Le Carême n’est « pas une collecte de bonnes actions », c’est « discerner vers où est orienté notre cœur ». Où mène « le navigateur de ma vie, vers Dieu ou vers mon moi ? (…) Ai-je un cœur “qui danse”, qui fait un pas en avant et un pas en arrière, qui aime un peu le Seigneur et un peu le monde, ou bien un cœur ferme en Dieu ? » Et l’on se découvre soudain un cœur « fermé », « rouillé », « refroidi », « anesthésié »…
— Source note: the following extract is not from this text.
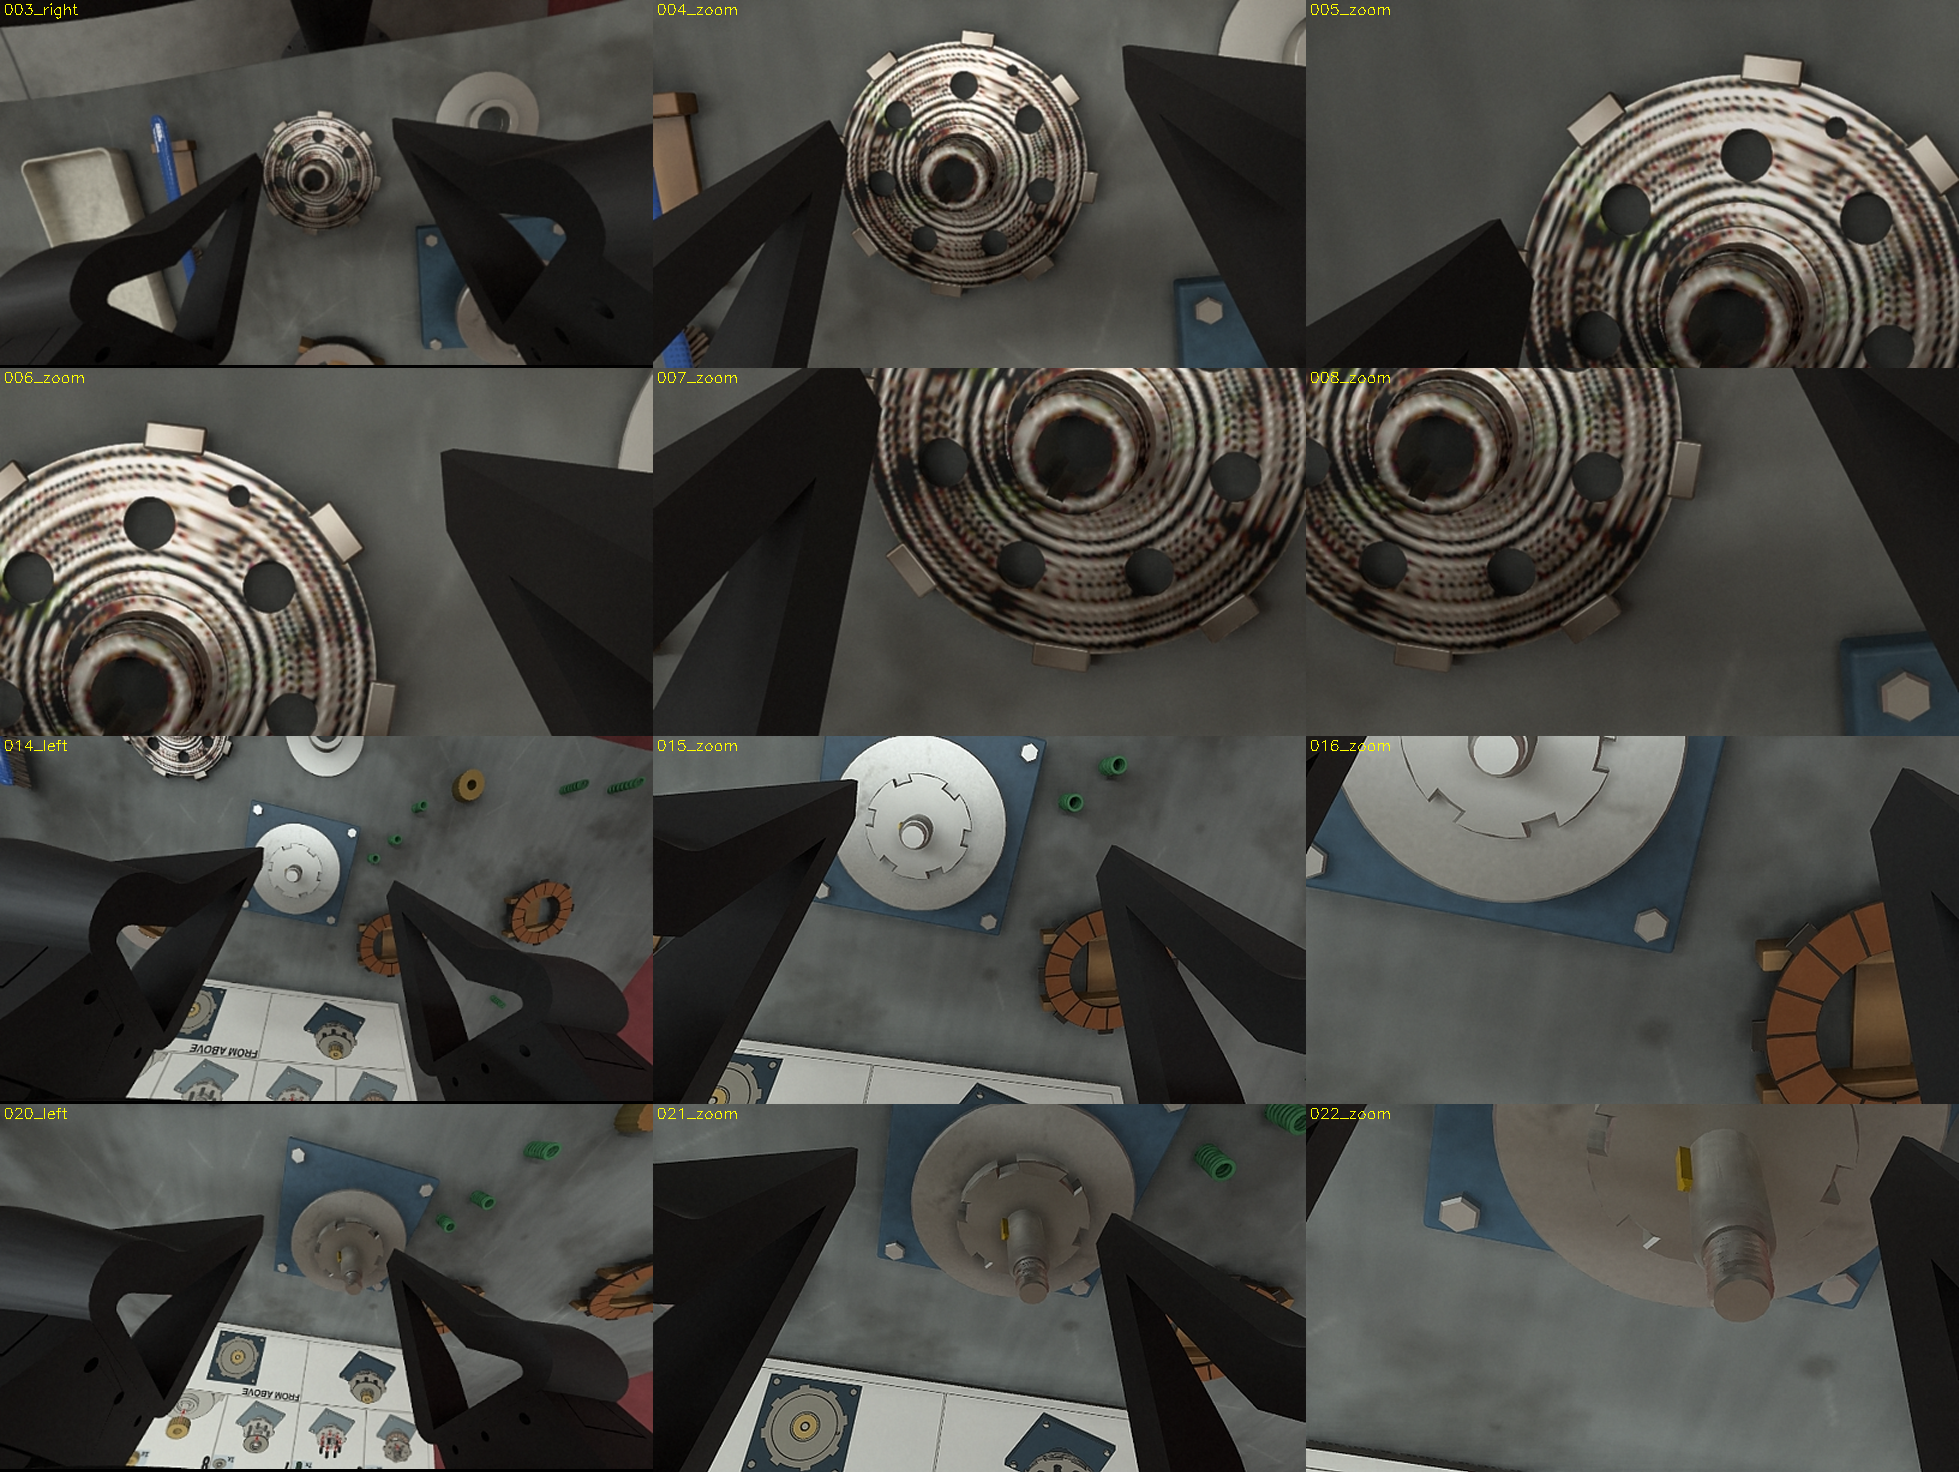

Et François de scander : « Nous avons besoin de la guérison de Jésus, il nous faut mettre devant lui nos blessures et lui dire : “Jésus, je suis ici devant toi, avec mon péché, avec mes misères. Tu es le médecin, tu peux me libérer. Guéris mon cœur.” »
2. Arrêter de s’agiter
François appelle à « ralentir notre vie qui va toujours au pas de course, mais souvent ne sait pas bien où ». « Arrête-toi un peu, dit-il. Laisse cette agitation et cette course insensée qui remplit le cœur de l’amertume de sentir que l’on n’arrive jamais à rien. »
« Arrête-toi, reprend-il, laisse cette injonction à vivre en accéléré qui disperse, divise et finit par détruire le temps de la famille, le temps de l’amitié, le temps des enfants, le temps des grands-parents, le temps de la gratuité… le temps de Dieu. »
3. Rechercher le silence
« Arrête-toi un peu devant le bruit assourdissant qui atrophie et étourdit nos oreilles et qui nous fait oublier le pouvoir fécond et créateur du silence », intime François.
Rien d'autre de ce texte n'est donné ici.